Lately there has been a lot of discussion about finance, and people want to know how to ‘protect themselves’ in a market crash, so as to be expected buzzwords such as ‘black swans’, ‘fat tails’, and ‘tail hedging’ are mentioned, topics popularized by Nassim Taleb, who became something of a legend akin to the 21st. century equivalent of Jesse Livermore for supposedly making a lot of money in the 2008 stock market crash using ‘black swan’ trading methods such as buying out of money put options, which his firm, Universa, allegedly sold for a huge profit as the market plunged.
Although Taleb is the pitchman, who constantly rials against journalists (who he calls ‘journos’) and the ‘financial media’ yet is an inveterate self-promoter on the media circuit, the founder and ‘brains’ behind Universa is quantitative analyst Mark Spitznagel, who founded Universa in 2007.
The problem is most people, including experts, seldom question anything told to them…they just assume on face value that Taleb and Spitznagel have somehow found the holy grail of risk management through this ‘tail hedging’ strategy that few, if anyone, has actually bothered to verify. Just like Madoff’s fund, for decades everyone – just save one person, Marco Kopolos, who actually crunched the numbers and determined that purposed returns were impossible – just assumed Madoff was legit. I’m not saying Universa is a fraud, but very few people actually bother investigating anything they read and just blindly accept things as told.
Here is Taleb on Yahoo Finance conversing with those ‘journos’ he so despises to promote tail hedging:
Yahoo Finance: You’re the Distinguished Scientific Advisor at the hedge fund of your longtime friend Mark Spitznagel, Universa Investments, a pioneer in tail risk hedging for institutional clients. What is tail risk hedging?
The idea at Universa is protecting clients against extreme events, those that are rare and traumatic and can threaten their survival. Counter-intuitively, by minimizing clients’ vulnerability to extreme losses through things like put options, they tend to do much better over the long run.
The whole ‘article’ is pretty much a sales pitch for Universa.
Occasionally Spitznagel will don the role of pitchman, extolling the efficacy of tail hedging, predictably with plugs for Universa too. Here is one of his articles: Capital asset pricing mistakes, in which he argues that Harry Markowitz’s efficient frontier, the cornerstone of CAPM is wrong, and that the strategy of tail hedging yields superior risk adjusted returns. And here is a video sales pitch from Universa, too, where Spitznagel describes how ‘allocating a tiny sliver of the portfolio to tail hedging generates more returns for less risk’. Here is some more information about tail hedging Worried About A Stock Market Crash? Here’s How You Can ‘Tail Hedge’ Your Portfolio.
Fro the pionline article, he writes:
Being conservative, let’s assume that the tail-hedged portfolio has similar risk properties as the benchmark portfolio. Using Figure 3, we can see that not only does the tail-hedged portfolio perform better than our benchmark (since the inclusion of options in the portfolio clips the fat left tail and allows us to take more equity risk and invest in the S&P 500), it also has a roughly 7% annualized outperformance over the S&P 500 itself.

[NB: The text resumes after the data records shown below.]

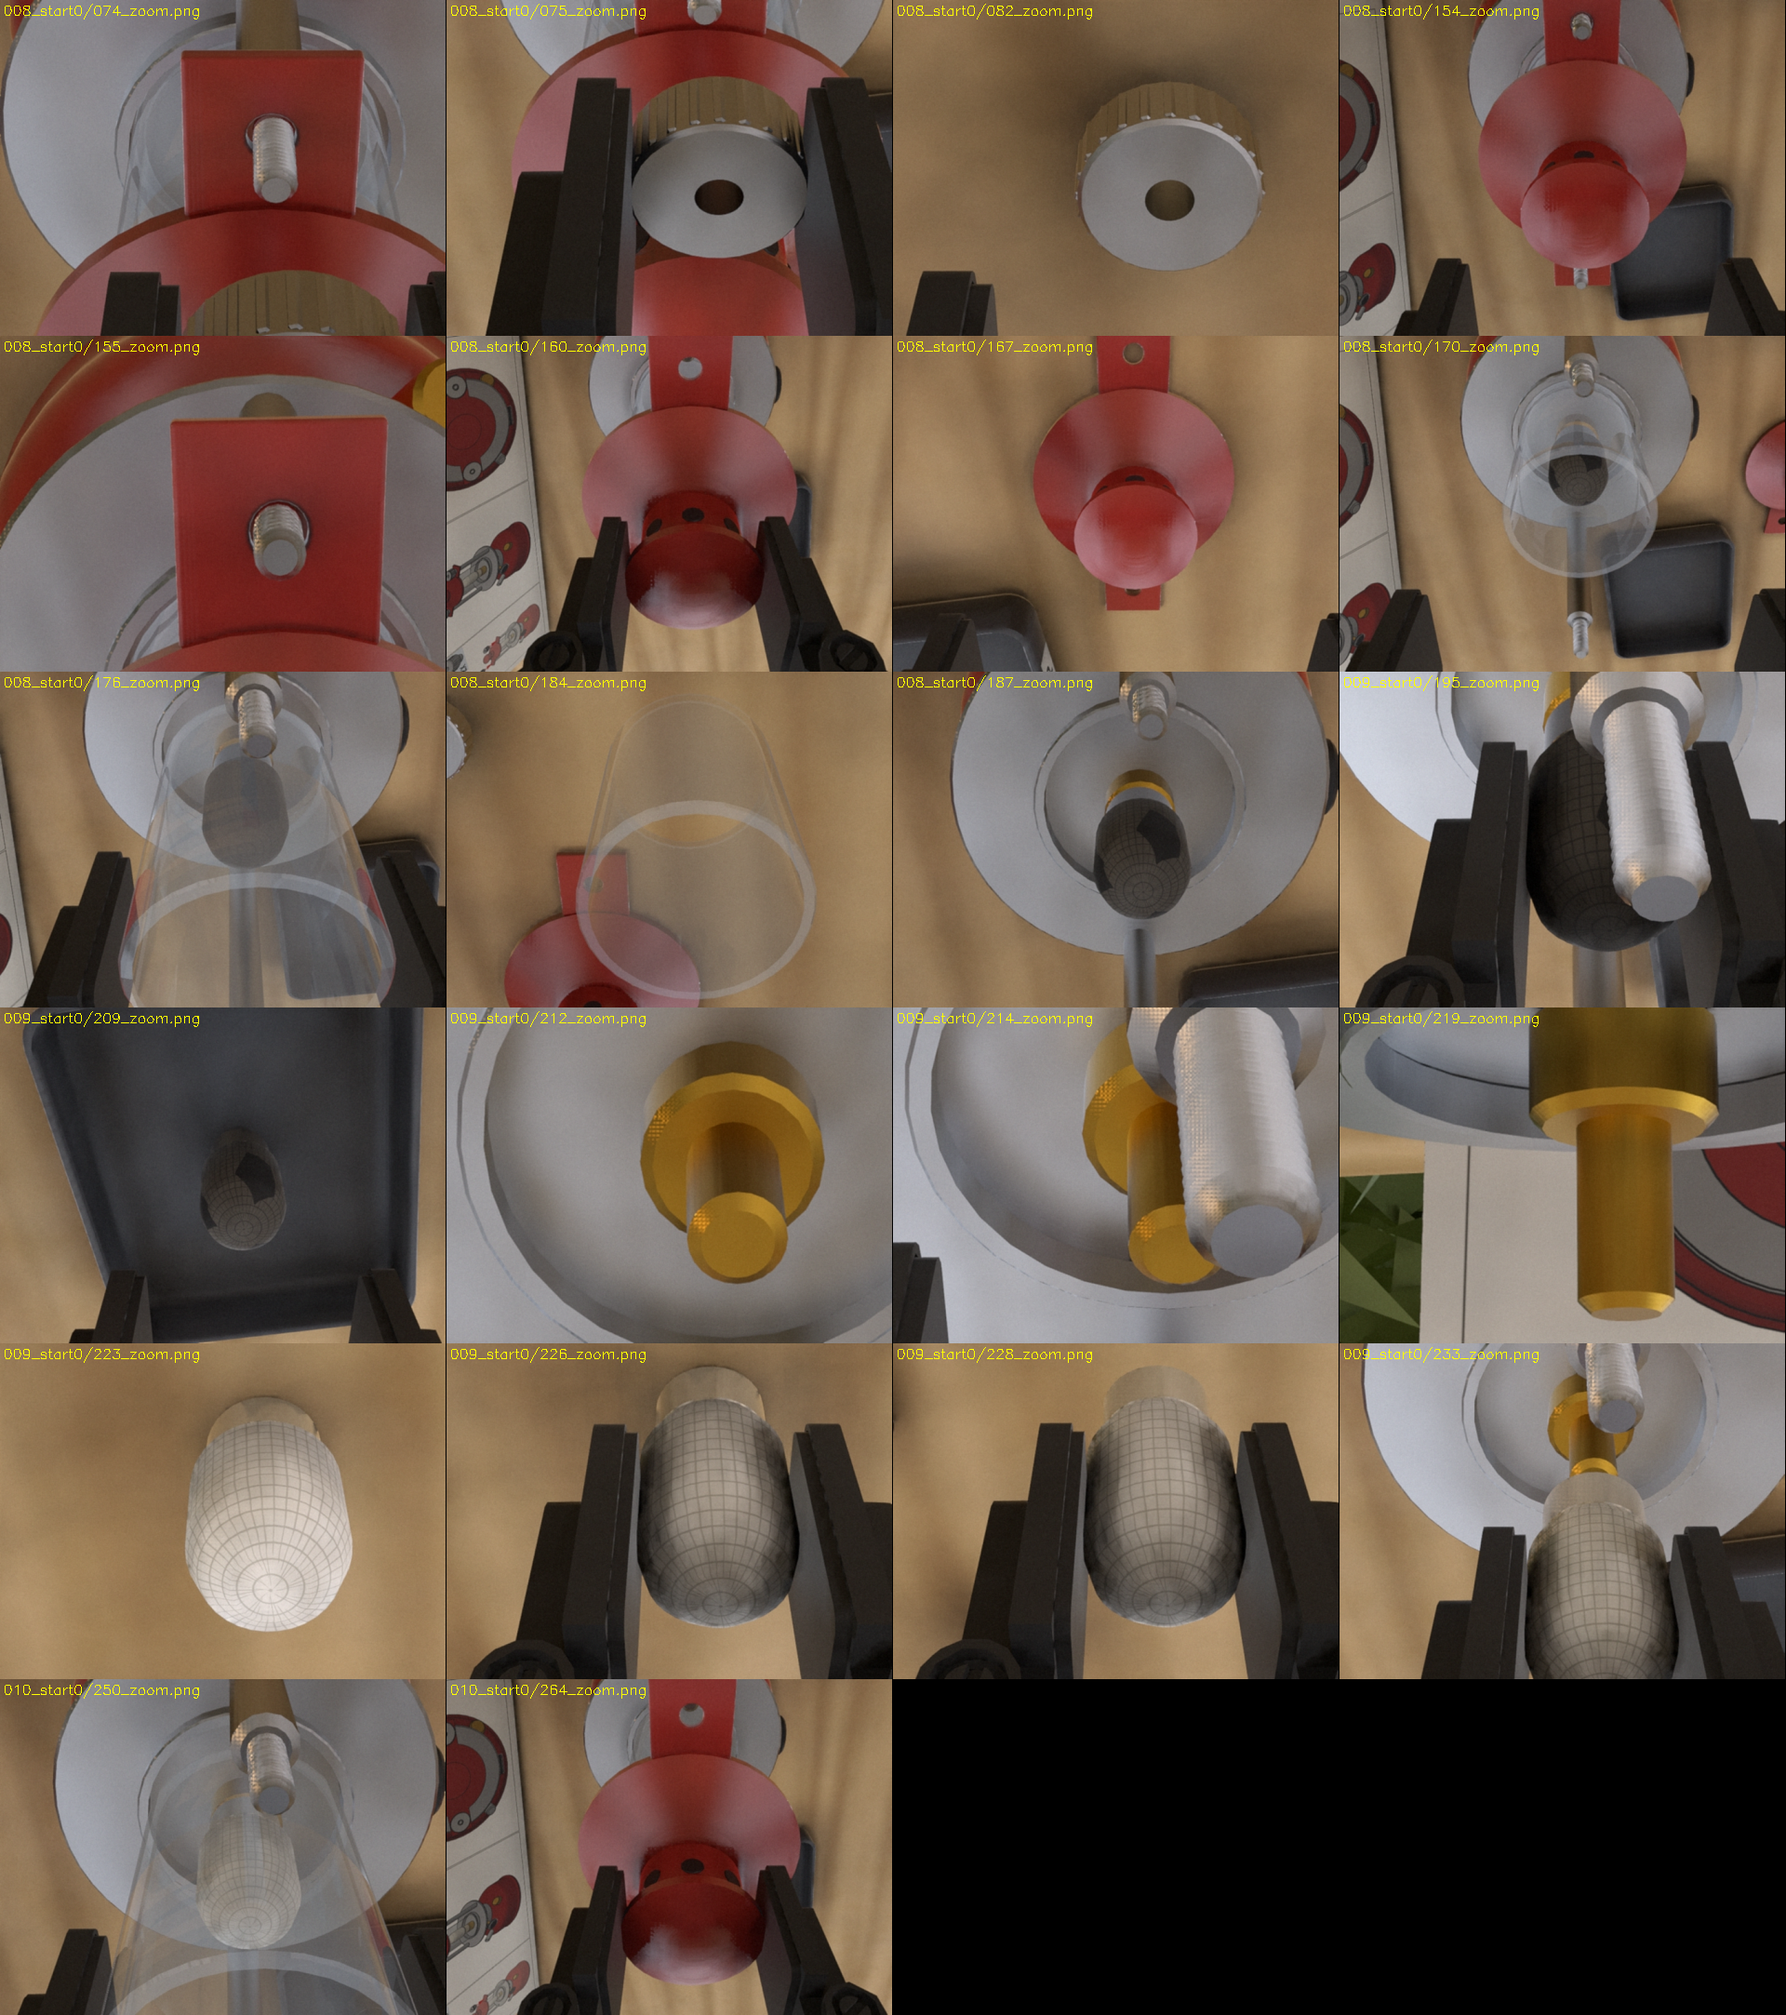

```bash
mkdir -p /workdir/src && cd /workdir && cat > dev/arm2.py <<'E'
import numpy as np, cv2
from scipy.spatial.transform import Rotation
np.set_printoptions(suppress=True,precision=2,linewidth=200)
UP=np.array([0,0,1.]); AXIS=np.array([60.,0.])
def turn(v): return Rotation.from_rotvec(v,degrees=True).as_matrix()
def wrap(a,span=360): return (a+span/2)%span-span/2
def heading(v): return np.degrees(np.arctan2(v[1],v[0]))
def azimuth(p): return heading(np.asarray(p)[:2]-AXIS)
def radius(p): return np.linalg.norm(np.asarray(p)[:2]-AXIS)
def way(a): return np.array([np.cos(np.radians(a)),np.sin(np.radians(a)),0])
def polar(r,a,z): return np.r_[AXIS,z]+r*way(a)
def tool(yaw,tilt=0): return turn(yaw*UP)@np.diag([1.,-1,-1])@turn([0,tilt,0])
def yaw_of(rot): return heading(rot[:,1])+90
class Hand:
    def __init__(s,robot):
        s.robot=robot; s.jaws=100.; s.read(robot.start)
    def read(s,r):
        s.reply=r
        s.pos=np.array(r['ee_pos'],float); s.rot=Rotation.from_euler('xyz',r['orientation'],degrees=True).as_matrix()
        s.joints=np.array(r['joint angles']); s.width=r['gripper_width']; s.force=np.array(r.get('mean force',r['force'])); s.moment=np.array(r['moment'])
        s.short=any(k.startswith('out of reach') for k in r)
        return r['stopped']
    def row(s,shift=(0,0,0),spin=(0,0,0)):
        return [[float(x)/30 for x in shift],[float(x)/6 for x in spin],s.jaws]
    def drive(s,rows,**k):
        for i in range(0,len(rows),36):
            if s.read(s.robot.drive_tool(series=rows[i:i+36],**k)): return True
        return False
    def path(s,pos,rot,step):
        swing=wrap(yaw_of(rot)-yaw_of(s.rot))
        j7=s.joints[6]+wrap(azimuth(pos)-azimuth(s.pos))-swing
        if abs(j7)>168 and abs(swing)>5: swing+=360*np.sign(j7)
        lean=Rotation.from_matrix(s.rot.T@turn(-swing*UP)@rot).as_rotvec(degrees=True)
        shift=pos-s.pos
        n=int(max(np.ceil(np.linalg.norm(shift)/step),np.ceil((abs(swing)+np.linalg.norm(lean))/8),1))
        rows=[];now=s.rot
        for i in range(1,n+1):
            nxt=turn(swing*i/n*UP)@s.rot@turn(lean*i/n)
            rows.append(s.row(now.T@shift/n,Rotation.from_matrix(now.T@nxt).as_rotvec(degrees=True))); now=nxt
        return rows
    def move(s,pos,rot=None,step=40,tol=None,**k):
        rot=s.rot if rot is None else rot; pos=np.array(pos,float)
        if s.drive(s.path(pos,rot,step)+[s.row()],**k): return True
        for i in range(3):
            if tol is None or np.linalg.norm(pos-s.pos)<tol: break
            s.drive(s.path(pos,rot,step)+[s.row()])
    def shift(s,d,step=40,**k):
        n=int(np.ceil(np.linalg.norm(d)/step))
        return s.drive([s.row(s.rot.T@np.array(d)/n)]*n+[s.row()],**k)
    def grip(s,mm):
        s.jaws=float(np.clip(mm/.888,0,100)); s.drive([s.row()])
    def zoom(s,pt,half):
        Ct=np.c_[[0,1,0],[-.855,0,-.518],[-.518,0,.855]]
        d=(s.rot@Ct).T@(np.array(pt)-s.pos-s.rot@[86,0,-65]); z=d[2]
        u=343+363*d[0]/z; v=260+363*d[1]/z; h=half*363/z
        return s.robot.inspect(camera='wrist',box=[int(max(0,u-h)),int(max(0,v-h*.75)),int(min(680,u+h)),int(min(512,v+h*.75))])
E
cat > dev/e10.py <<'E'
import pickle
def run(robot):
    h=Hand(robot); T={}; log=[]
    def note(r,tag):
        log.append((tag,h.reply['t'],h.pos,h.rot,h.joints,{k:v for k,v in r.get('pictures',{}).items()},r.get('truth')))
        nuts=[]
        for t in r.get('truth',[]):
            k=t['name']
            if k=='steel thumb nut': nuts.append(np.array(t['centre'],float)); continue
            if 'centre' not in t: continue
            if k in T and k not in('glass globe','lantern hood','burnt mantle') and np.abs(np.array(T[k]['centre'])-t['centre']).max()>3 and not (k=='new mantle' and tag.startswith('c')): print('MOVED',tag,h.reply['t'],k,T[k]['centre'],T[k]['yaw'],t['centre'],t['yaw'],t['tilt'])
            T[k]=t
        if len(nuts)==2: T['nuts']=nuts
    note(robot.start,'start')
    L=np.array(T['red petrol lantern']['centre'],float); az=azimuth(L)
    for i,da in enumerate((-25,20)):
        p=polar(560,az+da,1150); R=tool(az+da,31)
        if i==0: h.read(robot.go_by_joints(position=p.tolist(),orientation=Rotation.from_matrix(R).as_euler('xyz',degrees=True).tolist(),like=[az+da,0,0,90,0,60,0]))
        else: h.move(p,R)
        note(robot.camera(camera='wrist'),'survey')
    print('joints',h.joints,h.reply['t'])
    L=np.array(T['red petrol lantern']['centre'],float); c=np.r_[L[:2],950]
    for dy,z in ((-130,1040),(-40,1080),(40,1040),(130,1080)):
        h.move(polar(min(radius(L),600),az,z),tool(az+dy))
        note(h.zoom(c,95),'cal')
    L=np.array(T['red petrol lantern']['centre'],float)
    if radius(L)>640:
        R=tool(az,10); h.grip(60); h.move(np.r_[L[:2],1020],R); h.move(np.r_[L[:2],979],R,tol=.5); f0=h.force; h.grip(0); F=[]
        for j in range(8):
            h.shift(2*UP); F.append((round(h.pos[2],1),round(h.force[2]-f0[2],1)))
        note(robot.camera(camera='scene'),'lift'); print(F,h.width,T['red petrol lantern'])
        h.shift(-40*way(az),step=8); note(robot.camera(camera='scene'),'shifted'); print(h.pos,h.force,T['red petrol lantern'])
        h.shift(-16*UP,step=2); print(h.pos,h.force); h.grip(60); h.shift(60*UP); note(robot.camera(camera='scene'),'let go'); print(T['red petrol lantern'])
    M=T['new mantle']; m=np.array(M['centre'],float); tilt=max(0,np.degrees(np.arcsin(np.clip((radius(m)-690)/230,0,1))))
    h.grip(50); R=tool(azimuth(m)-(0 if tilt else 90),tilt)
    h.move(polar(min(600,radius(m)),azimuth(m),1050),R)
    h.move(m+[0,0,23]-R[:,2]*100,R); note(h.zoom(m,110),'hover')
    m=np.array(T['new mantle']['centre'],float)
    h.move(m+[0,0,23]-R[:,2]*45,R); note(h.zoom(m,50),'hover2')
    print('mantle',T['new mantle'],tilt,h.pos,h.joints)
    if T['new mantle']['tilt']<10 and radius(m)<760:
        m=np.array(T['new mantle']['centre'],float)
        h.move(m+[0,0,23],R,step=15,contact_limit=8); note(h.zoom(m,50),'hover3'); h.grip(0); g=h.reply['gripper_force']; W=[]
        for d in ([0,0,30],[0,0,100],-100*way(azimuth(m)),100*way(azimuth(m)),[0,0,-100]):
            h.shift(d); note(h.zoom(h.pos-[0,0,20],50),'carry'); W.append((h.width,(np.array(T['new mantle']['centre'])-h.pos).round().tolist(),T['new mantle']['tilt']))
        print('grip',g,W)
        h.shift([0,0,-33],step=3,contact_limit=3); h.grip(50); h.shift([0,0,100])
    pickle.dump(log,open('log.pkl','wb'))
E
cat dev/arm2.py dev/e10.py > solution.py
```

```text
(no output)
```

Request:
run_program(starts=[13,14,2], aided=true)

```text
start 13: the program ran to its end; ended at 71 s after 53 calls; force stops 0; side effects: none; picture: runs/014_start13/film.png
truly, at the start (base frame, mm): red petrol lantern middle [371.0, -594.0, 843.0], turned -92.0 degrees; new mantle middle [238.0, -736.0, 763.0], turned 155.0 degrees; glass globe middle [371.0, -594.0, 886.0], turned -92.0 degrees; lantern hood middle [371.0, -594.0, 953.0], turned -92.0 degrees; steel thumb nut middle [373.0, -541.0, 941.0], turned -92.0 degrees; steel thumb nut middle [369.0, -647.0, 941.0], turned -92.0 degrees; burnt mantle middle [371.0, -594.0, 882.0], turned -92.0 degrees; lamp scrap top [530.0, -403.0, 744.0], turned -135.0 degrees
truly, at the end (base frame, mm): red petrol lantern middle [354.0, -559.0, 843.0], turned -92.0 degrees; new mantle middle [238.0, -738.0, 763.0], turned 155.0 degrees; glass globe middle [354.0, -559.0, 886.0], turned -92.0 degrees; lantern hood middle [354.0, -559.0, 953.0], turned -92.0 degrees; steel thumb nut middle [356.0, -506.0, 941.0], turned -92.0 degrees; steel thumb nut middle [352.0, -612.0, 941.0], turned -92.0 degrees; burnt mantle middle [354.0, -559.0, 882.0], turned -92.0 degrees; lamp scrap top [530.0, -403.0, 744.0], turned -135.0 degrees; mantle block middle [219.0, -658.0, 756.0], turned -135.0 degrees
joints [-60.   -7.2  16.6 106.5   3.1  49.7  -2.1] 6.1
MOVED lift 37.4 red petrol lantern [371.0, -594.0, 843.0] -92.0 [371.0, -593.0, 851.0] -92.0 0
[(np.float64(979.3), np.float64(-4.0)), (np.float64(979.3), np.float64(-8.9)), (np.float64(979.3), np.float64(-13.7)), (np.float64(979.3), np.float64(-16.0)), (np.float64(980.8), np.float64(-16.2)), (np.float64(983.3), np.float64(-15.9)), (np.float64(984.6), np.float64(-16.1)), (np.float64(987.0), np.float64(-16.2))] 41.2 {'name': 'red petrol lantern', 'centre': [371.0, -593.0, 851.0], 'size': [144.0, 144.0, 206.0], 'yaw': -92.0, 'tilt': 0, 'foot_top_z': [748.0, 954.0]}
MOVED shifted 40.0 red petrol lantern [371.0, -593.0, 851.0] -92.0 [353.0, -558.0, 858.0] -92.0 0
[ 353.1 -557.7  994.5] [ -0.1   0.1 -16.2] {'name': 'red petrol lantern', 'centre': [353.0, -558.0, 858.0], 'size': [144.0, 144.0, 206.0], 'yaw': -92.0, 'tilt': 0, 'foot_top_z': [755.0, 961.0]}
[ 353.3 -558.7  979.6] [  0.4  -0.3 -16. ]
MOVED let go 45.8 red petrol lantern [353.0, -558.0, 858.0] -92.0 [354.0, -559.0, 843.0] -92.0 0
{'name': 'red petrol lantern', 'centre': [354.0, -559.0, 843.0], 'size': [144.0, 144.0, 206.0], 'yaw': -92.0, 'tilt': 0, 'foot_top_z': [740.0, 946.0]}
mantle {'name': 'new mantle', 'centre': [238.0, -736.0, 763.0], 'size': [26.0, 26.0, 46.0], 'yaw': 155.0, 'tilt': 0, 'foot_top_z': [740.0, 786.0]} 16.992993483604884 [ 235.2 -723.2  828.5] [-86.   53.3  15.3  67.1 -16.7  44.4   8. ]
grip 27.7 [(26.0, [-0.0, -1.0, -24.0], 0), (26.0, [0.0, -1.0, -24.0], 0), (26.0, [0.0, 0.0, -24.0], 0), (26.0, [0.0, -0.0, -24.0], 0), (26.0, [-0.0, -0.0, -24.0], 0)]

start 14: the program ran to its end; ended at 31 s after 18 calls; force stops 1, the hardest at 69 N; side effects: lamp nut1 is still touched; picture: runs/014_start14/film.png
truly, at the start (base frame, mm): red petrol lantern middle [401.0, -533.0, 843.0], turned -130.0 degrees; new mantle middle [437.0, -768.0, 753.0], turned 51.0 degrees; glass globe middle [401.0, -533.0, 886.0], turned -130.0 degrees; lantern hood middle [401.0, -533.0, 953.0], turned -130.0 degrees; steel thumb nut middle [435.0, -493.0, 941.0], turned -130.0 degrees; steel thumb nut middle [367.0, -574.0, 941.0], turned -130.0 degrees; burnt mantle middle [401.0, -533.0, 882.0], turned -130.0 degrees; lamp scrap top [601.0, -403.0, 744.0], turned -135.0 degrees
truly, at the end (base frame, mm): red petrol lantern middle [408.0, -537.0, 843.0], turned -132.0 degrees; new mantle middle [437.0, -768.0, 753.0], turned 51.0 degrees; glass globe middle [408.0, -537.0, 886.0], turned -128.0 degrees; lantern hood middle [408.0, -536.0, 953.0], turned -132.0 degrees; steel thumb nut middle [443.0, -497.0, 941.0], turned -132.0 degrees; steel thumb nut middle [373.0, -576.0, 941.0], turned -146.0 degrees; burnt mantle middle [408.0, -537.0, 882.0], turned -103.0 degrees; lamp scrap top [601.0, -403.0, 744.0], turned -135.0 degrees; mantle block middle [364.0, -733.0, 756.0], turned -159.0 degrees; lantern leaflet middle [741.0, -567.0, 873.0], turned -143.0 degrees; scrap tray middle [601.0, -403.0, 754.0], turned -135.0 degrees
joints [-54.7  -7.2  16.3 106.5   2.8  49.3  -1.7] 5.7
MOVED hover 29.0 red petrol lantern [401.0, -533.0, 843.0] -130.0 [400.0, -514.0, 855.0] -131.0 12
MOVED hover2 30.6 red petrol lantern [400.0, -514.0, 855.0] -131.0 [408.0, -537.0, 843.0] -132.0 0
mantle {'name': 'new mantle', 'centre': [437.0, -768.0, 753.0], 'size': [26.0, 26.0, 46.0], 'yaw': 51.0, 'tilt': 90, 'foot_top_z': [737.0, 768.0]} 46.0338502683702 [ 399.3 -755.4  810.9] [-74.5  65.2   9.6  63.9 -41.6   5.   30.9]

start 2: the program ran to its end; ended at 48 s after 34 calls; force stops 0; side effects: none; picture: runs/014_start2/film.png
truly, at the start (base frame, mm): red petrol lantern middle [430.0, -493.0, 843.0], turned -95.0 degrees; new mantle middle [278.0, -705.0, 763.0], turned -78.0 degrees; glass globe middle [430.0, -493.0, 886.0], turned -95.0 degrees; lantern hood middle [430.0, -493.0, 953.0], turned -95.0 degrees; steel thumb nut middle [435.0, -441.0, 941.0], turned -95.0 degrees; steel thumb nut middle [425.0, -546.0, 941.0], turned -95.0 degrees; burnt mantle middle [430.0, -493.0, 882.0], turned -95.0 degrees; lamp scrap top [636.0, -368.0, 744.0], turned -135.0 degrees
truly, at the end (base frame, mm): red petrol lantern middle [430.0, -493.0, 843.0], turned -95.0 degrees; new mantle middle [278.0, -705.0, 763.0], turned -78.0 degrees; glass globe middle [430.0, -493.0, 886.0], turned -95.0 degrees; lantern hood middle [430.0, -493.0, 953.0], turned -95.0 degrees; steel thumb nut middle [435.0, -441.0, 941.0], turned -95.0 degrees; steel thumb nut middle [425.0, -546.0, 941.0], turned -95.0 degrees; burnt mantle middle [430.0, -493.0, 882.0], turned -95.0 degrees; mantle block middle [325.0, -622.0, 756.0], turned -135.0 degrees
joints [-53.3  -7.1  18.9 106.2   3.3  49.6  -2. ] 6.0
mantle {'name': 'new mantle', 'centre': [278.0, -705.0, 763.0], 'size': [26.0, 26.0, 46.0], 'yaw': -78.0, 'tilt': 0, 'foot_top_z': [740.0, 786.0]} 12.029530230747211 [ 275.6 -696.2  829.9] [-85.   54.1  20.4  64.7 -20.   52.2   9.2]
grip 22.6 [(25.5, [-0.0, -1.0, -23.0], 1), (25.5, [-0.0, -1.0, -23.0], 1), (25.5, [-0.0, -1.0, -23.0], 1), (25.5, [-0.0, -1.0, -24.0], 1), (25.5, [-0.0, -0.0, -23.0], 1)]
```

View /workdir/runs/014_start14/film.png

And the performance of tail hedging compared to other strategies:
16% annual returns and 3.5% percent variance seems too good to be true.
Neither on the Universa website or anywhere else does he break down the returns by year, but instead takes the average return. This suggests only one or two years out of a dozen or more accounted for the abnormally high returns, indicating that mean is higher than the median (a lot of losing or flat years and may be one or two big winners that boosts the entire average).
Also his fund was launched in 2007, a year before the biggest financial meltdown since the Great Depression, so the timing couldn’t have been better.